Penelitian yang dilakukan oleh Williams (2006), menunjukkan bahwa lansia yang memiliki tingkat spiritualitas tinggi maka dalam menjalani akhir kehidupan, hidup dalam ketenangan hingga ajal menjemputnya. Hal ini sangat penting bagi akhir kehidupan lansia, karena sesuai dengan penelitian yang dilakukan oleh Mazloomy (2014) bahwa status dan perilaku kesehatan dapat mempengaruhi kualitas hidup pada lansia.Pernyataan tersebut diperkuat dengan penelitian yang dilakukan oleh Moritz et all (2006) bahwa pasien yang mendapatkan program pendidikan spiritual menunjukkan penurunan gangguan kesehatan, yang berkaitan dengan emosional pasien, seperti depresi, tekanan darah, marah, dan kelelahan.
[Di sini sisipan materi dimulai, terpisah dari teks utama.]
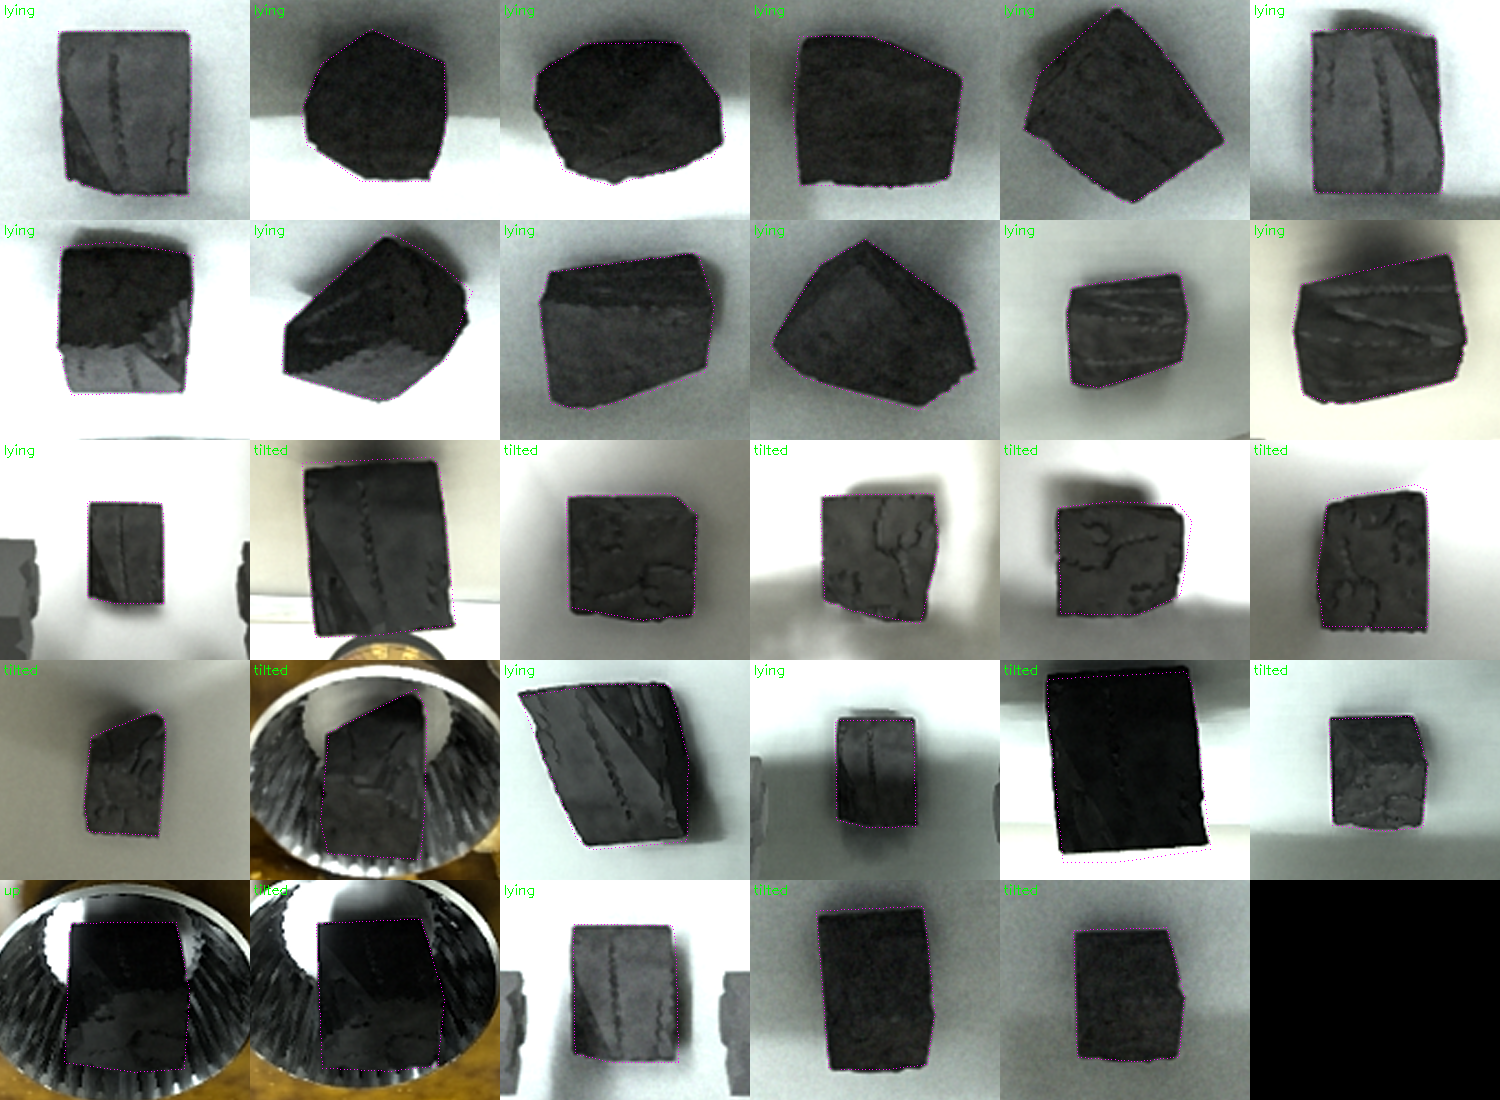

Dari hasil studi pendahuluan yang dilakukan pada tanggal 25 juni 2019 yang dilakukan di PSRLU Ciparay Kabupaten Bandung didapatkan data 147 orang lansia.
Kemudian berdasarkan wawancara kepada 10 orang lansia, didapatkan 3 orang lansia mengalami banyak gejala kecemasan seperti firasat buruk, banyak mimpi, sukar
konsentrasi, daya ingat buruk, sering buang air kecil, sakit kepala, terbangun di malam hari dan gelisah, 6 orang lansia mengalami gejala kecemasan, terbangun di malam hari, sering buang air kecil, sakit kepala dan gelisah, sisanya 1 orang lansia tidak merasakan kecemasan terhadap menjelang ajal karena setiap hari selalu beribadah, rajin mengikuti pengajian dan meyakini bahwa setiap orang akan menghadapi kematian.
Dari fenomena diatas peneliti tertarik untuk melakukan penelitian dengan judul
“Gambaran Tingkat Kecemasan Lansia Menjelang Ajal Di PSRLU Ciparay Kabupaten Bandung”
1.2 Rumusan Masalah
Berdasarkan latar belakang di atas, maka rumusan masalah penelitian ini adalah
“Bagaimana gambaran tingkat kecemasan pada lansia dalam menjalani masa tua di PSRLU Ciparay”
1.3 Tujuan Penelitian
Mengetahui gambaran tingkat kecemasan pada lansia dalam menjalani masa tua di PSRLU Ciparay.
1.4 Manfaat Penelitian
1.4.1 Secara Teoritis
Menambah pengetahuan ilmu keperawatan mengenai pemenuhan kebutuhan gerontologi terutama kecemasan.
1.4.2 Secara Praktis 1. Bagi Peneliti
Menambah pengalaman, wawasan, dan meningkatkan pengetahuan tentang gambaran kecemasan.
2. Bagi Panti
Memberikan data tentang gambaran tingkat kecemasan pada Lansia menjelang ajal di PSRLU Ciparay.
3. Bagi Profesi Keperawatan
Sebagai tambahan pengetahuan khususnya keperawatan jiwa, terutama mengenai gambaran tingkat kecemasan pada Lansia menjelang ajal.
4. Sebagai dasar penelitian selanjutnya.
Memperoleh pengalaman dan literature dalam melaksanakan penelitian selanjutnya tentang faktor-faktor kecemasan pada Lansia.